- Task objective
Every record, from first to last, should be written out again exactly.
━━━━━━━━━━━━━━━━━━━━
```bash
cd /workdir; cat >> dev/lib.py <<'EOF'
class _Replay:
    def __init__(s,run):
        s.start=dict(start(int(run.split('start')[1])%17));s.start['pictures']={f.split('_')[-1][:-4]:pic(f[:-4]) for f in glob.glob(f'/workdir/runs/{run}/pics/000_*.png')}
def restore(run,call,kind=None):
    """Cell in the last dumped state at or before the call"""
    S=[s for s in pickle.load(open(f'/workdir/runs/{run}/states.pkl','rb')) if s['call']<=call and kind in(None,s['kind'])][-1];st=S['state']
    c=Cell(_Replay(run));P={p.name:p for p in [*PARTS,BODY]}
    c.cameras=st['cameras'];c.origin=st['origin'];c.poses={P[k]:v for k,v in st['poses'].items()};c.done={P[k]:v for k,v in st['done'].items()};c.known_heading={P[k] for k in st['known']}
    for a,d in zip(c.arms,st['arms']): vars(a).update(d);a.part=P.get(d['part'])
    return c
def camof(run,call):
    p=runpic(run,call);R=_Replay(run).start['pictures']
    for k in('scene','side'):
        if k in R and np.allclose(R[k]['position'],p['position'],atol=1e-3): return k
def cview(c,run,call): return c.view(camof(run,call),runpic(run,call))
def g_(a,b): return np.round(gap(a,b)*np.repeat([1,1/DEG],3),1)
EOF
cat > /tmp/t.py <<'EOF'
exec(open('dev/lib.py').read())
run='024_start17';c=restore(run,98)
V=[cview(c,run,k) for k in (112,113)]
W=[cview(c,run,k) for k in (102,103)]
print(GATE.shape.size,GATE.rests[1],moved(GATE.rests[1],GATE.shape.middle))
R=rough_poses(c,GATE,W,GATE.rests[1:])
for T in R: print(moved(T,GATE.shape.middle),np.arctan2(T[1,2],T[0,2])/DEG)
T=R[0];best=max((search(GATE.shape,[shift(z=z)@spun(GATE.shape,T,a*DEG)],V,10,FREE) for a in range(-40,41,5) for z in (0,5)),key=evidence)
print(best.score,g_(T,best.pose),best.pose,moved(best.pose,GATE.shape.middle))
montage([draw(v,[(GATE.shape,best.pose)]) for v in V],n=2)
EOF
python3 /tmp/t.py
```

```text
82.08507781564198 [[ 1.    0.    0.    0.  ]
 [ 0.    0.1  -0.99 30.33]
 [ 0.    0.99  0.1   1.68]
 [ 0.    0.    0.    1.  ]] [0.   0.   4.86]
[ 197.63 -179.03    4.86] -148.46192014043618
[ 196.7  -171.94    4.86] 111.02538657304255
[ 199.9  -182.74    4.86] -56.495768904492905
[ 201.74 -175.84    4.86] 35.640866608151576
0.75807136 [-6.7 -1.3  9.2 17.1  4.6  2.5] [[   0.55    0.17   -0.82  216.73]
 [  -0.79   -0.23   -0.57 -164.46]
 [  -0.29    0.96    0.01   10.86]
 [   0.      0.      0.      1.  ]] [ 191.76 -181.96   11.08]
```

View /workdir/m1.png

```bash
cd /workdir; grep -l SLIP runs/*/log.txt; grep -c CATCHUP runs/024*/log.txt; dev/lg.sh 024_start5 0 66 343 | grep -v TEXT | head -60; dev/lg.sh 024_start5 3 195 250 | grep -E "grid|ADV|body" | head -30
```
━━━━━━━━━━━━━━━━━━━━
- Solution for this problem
```bash
cd /workdir; cat >> dev/lib.py <<'EOF'
class _Replay:
    def __init__(s,run):
        s.start=dict(start(int(run.split('start')[1])%17));s.start['pictures']={f.split('_')[-1][:-4]:pic(f[:-4]) for f in glob.glob(f'/workdir/runs/{run}/pics/000_*.png')}
def restore(run,call,kind=None):
    """Cell in the last dumped state at or before the call"""
    S=[s for s in pickle.load(open(f'/workdir/runs/{run}/states.pkl','rb')) if s['call']<=call and kind in(None,s['kind'])][-1];st=S['state']
    c=Cell(_Replay(run));P={p.name:p for p in [*PARTS,BODY]}
    c.cameras=st['cameras'];c.origin=st['origin'];c.poses={P[k]:v for k,v in st['poses'].items()};c.done={P[k]:v for k,v in st['done'].items()};c.known_heading={P[k] for k in st['known']}
    for a,d in zip(c.arms,st['arms']): vars(a).update(d);a.part=P.get(d['part'])
    return c
def camof(run,call):
    p=runpic(run,call);R=_Replay(run).start['pictures']
    for k in('scene','side'):
        if k in R and np.allclose(R[k]['position'],p['position'],atol=1e-3): return k
def cview(c,run,call): return c.view(camof(run,call),runpic(run,call))
def g_(a,b): return np.round(gap(a,b)*np.repeat([1,1/DEG],3),1)
EOF
cat > /tmp/t.py <<'EOF'
exec(open('dev/lib.py').read())
run='024_start17';c=restore(run,98)
V=[cview(c,run,k) for k in (112,113)]
W=[cview(c,run,k) for k in (102,103)]
print(GATE.shape.size,GATE.rests[1],moved(GATE.rests[1],GATE.shape.middle))
R=rough_poses(c,GATE,W,GATE.rests[1:])
for T in R: print(moved(T,GATE.shape.middle),np.arctan2(T[1,2],T[0,2])/DEG)
T=R[0];best=max((search(GATE.shape,[shift(z=z)@spun(GATE.shape,T,a*DEG)],V,10,FREE) for a in range(-40,41,5) for z in (0,5)),key=evidence)
print(best.score,g_(T,best.pose),best.pose,moved(best.pose,GATE.shape.middle))
montage([draw(v,[(GATE.shape,best.pose)]) for v in V],n=2)
EOF
python3 /tmp/t.py
```

```text
82.08507781564198 [[ 1.    0.    0.    0.  ]
 [ 0.    0.1  -0.99 30.33]
 [ 0.    0.99  0.1   1.68]
 [ 0.    0.    0.    1.  ]] [0.   0.   4.86]
[ 197.63 -179.03    4.86] -148.46192014043618
[ 196.7  -171.94    4.86] 111.02538657304255
[ 199.9  -182.74    4.86] -56.495768904492905
[ 201.74 -175.84    4.86] 35.640866608151576
0.75807136 [-6.7 -1.3  9.2 17.1  4.6  2.5] [[   0.55    0.17   -0.82  216.73]
 [  -0.79   -0.23   -0.57 -164.46]
 [  -0.29    0.96    0.01   10.86]
 [   0.      0.      0.      1.  ]] [ 191.76 -181.96   11.08]
```

View /workdir/m1.png

```bash
cd /workdir; grep -l SLIP runs/*/log.txt; grep -c CATCHUP runs/024*/log.txt; dev/lg.sh 024_start5 0 66 343 | grep -v TEXT | head -60; dev/lg.sh 024_start5 3 195 250 | grep -E "grid|ADV|body" | head -30
```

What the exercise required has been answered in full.